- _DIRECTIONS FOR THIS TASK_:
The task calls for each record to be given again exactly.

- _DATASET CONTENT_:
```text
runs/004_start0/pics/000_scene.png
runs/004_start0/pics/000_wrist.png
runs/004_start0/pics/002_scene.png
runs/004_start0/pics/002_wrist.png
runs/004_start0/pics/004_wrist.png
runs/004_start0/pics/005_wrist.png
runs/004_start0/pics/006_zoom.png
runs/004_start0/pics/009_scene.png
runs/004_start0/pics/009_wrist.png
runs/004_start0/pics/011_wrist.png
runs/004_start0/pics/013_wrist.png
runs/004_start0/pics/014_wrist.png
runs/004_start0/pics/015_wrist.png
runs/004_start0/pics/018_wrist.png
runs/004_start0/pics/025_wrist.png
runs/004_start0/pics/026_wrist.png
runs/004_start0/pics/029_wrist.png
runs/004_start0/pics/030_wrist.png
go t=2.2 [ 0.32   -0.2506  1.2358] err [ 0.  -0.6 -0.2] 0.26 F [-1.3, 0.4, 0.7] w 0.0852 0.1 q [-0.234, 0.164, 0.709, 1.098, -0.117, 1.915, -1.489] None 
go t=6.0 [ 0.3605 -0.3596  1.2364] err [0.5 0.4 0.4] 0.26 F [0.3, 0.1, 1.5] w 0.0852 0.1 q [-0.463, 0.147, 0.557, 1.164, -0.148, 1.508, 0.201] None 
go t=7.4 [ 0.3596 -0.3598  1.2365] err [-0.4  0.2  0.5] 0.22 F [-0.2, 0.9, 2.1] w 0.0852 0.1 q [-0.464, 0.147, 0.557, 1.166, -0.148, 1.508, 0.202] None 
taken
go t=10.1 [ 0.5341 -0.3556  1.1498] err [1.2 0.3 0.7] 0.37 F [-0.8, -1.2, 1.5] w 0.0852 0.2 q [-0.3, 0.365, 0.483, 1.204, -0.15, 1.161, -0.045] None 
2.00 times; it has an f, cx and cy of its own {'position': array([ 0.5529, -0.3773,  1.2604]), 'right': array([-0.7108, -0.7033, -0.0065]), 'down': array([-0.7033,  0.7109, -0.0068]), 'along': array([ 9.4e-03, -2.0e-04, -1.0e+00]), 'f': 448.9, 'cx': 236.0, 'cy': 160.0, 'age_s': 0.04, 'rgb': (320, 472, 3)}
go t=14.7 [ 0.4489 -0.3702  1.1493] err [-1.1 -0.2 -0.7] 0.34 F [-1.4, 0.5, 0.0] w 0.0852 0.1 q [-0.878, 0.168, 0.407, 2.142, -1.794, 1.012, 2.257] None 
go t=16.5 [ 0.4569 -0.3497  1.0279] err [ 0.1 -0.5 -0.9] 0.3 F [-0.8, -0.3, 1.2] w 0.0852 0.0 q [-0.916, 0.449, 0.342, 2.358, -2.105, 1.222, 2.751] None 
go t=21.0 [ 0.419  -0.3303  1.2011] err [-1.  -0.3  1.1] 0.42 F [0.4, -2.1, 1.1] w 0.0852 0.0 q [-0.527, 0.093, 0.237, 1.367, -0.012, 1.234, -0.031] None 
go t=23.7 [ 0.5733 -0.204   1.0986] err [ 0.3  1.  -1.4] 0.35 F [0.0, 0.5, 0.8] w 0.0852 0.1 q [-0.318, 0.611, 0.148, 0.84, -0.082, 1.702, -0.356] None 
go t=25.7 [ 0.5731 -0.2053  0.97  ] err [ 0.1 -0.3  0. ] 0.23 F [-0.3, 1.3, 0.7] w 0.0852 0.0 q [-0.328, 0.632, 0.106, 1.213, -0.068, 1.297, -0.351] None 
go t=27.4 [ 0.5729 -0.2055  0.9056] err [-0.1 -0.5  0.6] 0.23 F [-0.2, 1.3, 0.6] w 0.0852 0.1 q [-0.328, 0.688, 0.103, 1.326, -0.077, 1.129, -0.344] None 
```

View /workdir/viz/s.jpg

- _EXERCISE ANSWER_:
```text
runs/004_start0/pics/000_scene.png
runs/004_start0/pics/000_wrist.png
runs/004_start0/pics/002_scene.png
runs/004_start0/pics/002_wrist.png
runs/004_start0/pics/004_wrist.png
runs/004_start0/pics/005_wrist.png
runs/004_start0/pics/006_zoom.png
runs/004_start0/pics/009_scene.png
runs/004_start0/pics/009_wrist.png
runs/004_start0/pics/011_wrist.png
runs/004_start0/pics/013_wrist.png
runs/004_start0/pics/014_wrist.png
runs/004_start0/pics/015_wrist.png
runs/004_start0/pics/018_wrist.png
runs/004_start0/pics/025_wrist.png
runs/004_start0/pics/026_wrist.png
runs/004_start0/pics/029_wrist.png
runs/004_start0/pics/030_wrist.png
go t=2.2 [ 0.32   -0.2506  1.2358] err [ 0.  -0.6 -0.2] 0.26 F [-1.3, 0.4, 0.7] w 0.0852 0.1 q [-0.234, 0.164, 0.709, 1.098, -0.117, 1.915, -1.489] None 
go t=6.0 [ 0.3605 -0.3596  1.2364] err [0.5 0.4 0.4] 0.26 F [0.3, 0.1, 1.5] w 0.0852 0.1 q [-0.463, 0.147, 0.557, 1.164, -0.148, 1.508, 0.201] None 
go t=7.4 [ 0.3596 -0.3598  1.2365] err [-0.4  0.2  0.5] 0.22 F [-0.2, 0.9, 2.1] w 0.0852 0.1 q [-0.464, 0.147, 0.557, 1.166, -0.148, 1.508, 0.202] None 
taken
go t=10.1 [ 0.5341 -0.3556  1.1498] err [1.2 0.3 0.7] 0.37 F [-0.8, -1.2, 1.5] w 0.0852 0.2 q [-0.3, 0.365, 0.483, 1.204, -0.15, 1.161, -0.045] None 
2.00 times; it has an f, cx and cy of its own {'position': array([ 0.5529, -0.3773,  1.2604]), 'right': array([-0.7108, -0.7033, -0.0065]), 'down': array([-0.7033,  0.7109, -0.0068]), 'along': array([ 9.4e-03, -2.0e-04, -1.0e+00]), 'f': 448.9, 'cx': 236.0, 'cy': 160.0, 'age_s': 0.04, 'rgb': (320, 472, 3)}
go t=14.7 [ 0.4489 -0.3702  1.1493] err [-1.1 -0.2 -0.7] 0.34 F [-1.4, 0.5, 0.0] w 0.0852 0.1 q [-0.878, 0.168, 0.407, 2.142, -1.794, 1.012, 2.257] None 
go t=16.5 [ 0.4569 -0.3497  1.0279] err [ 0.1 -0.5 -0.9] 0.3 F [-0.8, -0.3, 1.2] w 0.0852 0.0 q [-0.916, 0.449, 0.342, 2.358, -2.105, 1.222, 2.751] None 
go t=21.0 [ 0.419  -0.3303  1.2011] err [-1.  -0.3  1.1] 0.42 F [0.4, -2.1, 1.1] w 0.0852 0.0 q [-0.527, 0.093, 0.237, 1.367, -0.012, 1.234, -0.031] None 
go t=23.7 [ 0.5733 -0.204   1.0986] err [ 0.3  1.  -1.4] 0.35 F [0.0, 0.5, 0.8] w 0.0852 0.1 q [-0.318, 0.611, 0.148, 0.84, -0.082, 1.702, -0.356] None 
go t=25.7 [ 0.5731 -0.2053  0.97  ] err [ 0.1 -0.3  0. ] 0.23 F [-0.3, 1.3, 0.7] w 0.0852 0.0 q [-0.328, 0.632, 0.106, 1.213, -0.068, 1.297, -0.351] None 
go t=27.4 [ 0.5729 -0.2055  0.9056] err [-0.1 -0.5  0.6] 0.23 F [-0.2, 1.3, 0.6] w 0.0852 0.1 q [-0.328, 0.688, 0.103, 1.326, -0.077, 1.129, -0.344] None 
```

View /workdir/viz/s.jpg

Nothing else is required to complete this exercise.